Bitcoin corrected down again on Aug. 12, falling below its psychological support level of $ 45,000. At its intraday low, the cryptocurrency changed hands for $ 44,100.

BTC / USD price history in recent history. Source: TradingView

The deviant bullish case

Glassnode noted that such “quick recoveries” are common in two instances: recovery rallies in bear markets and periods of disbelief in bull markets.

Therefore, the blockchain analytics platform did not rule out the possibility of an extended bull run, as observed during the upward booms of 2013, 2019 and 2020.

Further evidence to confirm the bullish outlook comes from Glassnode’s report released earlier this week. The platform saw a decline in short-term holders in line with an increase in long-term holders, causing long-term holder Bitcoin supply to hit a new all-time high of 82.68% of all coins in circulation.

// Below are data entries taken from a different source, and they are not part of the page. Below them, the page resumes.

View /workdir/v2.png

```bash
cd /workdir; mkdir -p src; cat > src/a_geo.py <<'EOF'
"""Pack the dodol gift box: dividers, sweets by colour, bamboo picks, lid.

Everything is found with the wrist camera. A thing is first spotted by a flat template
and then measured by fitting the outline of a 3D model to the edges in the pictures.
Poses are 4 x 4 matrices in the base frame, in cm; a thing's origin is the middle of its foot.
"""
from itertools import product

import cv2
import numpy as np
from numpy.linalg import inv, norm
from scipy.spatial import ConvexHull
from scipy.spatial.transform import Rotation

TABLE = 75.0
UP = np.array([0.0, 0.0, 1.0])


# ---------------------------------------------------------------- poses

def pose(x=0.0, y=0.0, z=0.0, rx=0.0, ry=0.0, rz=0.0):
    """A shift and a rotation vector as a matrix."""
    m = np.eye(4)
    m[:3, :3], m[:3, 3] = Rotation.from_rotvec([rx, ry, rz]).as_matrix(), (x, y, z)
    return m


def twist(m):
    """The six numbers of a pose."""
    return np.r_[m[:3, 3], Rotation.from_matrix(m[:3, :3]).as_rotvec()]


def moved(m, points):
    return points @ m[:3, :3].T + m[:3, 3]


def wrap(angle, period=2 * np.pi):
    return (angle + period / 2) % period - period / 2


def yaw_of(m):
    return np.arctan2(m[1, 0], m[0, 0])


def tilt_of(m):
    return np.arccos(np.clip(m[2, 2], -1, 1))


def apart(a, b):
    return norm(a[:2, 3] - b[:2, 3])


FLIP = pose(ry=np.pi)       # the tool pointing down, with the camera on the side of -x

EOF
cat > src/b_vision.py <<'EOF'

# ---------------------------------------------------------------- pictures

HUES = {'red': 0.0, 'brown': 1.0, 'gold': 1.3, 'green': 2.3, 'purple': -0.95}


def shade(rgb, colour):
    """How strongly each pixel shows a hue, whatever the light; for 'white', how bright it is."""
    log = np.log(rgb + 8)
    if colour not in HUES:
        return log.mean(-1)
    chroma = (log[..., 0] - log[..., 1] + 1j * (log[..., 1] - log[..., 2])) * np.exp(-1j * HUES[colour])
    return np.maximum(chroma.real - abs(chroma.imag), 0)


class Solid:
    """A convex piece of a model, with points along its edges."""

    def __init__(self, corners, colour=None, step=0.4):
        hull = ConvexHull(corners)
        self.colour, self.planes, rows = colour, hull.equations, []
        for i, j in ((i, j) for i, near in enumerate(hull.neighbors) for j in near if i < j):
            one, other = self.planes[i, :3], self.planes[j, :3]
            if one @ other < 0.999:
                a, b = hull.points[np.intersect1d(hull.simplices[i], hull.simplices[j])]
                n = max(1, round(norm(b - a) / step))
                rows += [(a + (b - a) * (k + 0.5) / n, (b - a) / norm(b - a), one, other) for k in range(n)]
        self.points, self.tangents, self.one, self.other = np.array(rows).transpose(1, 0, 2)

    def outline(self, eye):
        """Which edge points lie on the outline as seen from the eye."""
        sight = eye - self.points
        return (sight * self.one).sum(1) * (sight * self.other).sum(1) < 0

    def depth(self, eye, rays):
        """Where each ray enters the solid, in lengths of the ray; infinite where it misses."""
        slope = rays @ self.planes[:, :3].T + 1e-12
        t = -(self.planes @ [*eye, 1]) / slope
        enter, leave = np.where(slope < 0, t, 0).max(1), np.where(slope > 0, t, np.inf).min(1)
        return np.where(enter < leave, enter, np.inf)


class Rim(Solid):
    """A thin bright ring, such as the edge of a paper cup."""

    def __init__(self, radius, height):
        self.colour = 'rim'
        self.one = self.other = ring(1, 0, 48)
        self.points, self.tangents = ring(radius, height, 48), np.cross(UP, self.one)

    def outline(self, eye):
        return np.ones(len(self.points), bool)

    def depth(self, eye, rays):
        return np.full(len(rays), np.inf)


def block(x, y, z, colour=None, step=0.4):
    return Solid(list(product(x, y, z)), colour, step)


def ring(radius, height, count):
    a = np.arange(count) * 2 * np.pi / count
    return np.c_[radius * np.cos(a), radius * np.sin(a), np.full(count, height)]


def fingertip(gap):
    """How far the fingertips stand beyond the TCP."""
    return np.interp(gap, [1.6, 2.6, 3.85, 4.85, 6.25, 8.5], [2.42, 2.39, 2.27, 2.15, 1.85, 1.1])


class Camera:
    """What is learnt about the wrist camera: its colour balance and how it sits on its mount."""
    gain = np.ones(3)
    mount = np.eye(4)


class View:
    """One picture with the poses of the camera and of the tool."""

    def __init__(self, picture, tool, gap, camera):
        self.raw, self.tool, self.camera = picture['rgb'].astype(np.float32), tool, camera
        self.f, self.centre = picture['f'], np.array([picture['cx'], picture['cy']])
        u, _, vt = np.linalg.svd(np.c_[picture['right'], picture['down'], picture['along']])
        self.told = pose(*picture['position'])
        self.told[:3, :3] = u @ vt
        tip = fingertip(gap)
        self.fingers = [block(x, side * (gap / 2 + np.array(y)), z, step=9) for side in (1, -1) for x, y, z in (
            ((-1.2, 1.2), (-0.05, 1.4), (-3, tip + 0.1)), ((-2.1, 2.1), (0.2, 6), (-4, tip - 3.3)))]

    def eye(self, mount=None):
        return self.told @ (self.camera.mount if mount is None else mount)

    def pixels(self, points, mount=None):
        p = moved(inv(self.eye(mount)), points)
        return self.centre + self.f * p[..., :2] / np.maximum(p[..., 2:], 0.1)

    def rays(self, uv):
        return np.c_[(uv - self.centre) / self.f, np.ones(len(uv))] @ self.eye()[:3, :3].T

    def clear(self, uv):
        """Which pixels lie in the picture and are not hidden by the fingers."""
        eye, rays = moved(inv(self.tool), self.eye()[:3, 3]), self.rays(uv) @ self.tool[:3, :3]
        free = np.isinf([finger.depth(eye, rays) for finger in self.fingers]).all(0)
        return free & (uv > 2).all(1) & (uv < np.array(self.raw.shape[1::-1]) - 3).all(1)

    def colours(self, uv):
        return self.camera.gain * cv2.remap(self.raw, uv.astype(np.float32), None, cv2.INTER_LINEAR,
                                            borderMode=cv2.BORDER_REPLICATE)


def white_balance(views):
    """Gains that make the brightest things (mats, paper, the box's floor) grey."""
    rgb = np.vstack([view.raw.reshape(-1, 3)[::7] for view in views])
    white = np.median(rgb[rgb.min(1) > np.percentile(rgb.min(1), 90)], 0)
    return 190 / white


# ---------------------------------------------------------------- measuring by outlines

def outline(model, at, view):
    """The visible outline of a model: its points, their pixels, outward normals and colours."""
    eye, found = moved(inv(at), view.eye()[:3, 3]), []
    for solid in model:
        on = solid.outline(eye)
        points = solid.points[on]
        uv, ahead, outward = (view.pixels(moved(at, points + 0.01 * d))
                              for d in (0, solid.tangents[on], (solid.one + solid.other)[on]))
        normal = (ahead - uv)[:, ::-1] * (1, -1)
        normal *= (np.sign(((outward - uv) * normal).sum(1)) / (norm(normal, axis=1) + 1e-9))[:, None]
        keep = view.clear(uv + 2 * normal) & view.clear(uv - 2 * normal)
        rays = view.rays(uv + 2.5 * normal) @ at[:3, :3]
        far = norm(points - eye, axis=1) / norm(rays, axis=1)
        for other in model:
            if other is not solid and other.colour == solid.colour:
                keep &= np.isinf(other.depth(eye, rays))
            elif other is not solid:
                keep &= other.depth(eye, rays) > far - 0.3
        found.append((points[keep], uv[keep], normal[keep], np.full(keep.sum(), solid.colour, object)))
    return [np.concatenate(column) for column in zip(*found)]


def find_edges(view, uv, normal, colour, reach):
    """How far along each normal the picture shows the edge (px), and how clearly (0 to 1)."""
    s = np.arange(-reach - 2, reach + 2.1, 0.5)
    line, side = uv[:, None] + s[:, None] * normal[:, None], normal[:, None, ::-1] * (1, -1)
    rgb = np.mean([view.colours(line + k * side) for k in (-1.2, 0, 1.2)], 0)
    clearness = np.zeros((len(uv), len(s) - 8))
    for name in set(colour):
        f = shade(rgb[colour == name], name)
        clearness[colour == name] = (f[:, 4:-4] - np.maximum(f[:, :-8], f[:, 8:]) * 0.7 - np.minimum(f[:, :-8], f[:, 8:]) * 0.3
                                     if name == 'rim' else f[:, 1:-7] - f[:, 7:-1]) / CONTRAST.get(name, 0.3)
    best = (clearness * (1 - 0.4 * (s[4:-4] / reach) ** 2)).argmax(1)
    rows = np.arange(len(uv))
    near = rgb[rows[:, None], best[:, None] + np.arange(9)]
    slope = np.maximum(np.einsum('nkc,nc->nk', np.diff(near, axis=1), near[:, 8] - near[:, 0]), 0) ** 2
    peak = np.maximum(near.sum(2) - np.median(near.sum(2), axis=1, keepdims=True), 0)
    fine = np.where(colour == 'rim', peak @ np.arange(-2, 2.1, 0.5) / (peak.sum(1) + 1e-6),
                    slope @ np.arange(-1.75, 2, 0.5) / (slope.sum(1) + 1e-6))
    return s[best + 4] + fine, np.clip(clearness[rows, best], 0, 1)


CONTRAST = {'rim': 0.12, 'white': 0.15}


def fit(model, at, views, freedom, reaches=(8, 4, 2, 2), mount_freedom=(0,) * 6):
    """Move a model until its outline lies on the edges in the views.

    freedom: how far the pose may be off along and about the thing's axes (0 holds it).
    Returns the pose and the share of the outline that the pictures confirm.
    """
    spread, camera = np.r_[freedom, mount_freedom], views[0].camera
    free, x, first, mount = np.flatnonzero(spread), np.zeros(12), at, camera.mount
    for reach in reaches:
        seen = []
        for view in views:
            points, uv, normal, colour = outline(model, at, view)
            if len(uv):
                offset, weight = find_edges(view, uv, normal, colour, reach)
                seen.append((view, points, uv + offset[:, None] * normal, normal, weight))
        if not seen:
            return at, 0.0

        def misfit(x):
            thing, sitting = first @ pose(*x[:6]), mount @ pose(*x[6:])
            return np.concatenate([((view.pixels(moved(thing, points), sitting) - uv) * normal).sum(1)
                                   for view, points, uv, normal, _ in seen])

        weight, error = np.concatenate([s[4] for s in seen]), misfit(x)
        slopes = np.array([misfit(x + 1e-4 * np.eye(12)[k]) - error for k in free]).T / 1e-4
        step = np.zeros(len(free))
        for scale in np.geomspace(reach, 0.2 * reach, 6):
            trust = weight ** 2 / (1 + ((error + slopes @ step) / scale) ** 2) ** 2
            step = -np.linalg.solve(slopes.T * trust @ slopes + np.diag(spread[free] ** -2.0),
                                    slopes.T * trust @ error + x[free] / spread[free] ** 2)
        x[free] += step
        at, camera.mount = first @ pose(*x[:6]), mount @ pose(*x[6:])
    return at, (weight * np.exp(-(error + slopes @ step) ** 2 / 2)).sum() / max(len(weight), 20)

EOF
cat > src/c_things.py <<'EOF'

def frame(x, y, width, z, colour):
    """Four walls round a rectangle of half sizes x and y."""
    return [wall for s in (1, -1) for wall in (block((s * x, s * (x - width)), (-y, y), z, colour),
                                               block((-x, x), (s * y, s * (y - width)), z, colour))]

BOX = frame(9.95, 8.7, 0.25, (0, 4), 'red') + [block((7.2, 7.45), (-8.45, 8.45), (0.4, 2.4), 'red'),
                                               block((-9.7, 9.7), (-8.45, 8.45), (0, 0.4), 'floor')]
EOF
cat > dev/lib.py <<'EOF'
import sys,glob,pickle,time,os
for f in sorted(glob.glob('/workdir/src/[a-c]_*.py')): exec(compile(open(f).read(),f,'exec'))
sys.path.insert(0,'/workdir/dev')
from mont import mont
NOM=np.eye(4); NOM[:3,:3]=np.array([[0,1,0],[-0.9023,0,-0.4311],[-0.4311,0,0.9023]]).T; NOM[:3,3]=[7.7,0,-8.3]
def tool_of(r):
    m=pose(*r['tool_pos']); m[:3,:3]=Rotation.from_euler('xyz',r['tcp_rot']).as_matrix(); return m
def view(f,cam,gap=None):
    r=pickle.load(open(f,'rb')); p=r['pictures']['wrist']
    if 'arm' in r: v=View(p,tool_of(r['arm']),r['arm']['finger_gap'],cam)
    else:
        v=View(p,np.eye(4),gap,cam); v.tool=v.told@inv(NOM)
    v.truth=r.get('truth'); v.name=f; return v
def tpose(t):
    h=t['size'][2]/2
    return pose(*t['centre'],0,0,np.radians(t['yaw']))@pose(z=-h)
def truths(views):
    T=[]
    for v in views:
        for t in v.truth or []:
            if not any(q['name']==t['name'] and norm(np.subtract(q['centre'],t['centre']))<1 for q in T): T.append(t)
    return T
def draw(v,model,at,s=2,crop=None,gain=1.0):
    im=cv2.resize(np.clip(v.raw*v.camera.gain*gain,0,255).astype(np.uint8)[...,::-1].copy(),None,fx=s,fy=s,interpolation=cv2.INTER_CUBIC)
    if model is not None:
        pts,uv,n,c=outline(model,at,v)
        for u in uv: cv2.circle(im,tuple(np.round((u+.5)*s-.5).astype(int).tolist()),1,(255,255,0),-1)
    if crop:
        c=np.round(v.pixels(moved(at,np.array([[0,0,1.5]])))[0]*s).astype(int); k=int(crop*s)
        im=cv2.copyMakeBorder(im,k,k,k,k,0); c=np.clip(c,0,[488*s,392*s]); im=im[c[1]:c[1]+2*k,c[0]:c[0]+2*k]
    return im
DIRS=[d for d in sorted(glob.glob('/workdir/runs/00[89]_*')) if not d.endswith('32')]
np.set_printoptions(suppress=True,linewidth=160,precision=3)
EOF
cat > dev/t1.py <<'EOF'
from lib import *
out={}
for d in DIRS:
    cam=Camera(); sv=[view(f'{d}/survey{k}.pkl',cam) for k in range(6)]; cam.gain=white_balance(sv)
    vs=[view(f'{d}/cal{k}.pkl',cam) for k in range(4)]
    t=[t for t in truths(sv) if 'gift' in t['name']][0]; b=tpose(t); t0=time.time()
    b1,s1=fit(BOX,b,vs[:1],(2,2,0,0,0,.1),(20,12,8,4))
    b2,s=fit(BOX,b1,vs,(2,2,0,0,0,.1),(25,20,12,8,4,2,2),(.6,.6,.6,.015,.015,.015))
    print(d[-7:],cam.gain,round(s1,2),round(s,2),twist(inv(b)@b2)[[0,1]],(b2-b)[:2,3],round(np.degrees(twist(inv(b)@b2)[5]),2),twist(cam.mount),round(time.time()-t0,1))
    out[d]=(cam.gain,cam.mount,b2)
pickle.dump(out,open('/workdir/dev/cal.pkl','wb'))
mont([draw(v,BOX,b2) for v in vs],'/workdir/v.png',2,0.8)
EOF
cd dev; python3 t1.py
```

Related: Big Hodlers amass Bitcoin under $ 50,000 while BTC transactions soar above $ 1 million

Meanwhile, the coin owned by short-term owners dropped to 25% of the net bitcoin supply in circulation, suggesting an increase in holding behavior.

Offer ratio for long-term and short-term owners. Source: Glassnode

In the past, a decrease in the short-term owner quota to 20% leads to a supply bottleneck scenario – i.e. H. when the coins in circulation lag behind current demand.

“This is very similar to the volume of coins held by [long-term holders] in October 2020, before the primary upside kicked in, “wrote Glassnode analysts, adding:

“While the supply shortage due to the [short-term holder] The supply quota is not yet 20%, there are numerous indicators and trends that suggest that it could be reached by mid-September (but that the conditions for a supply bottleneck are already in place).

Bitcoin was trading at around $ 44,200 at the time of writing.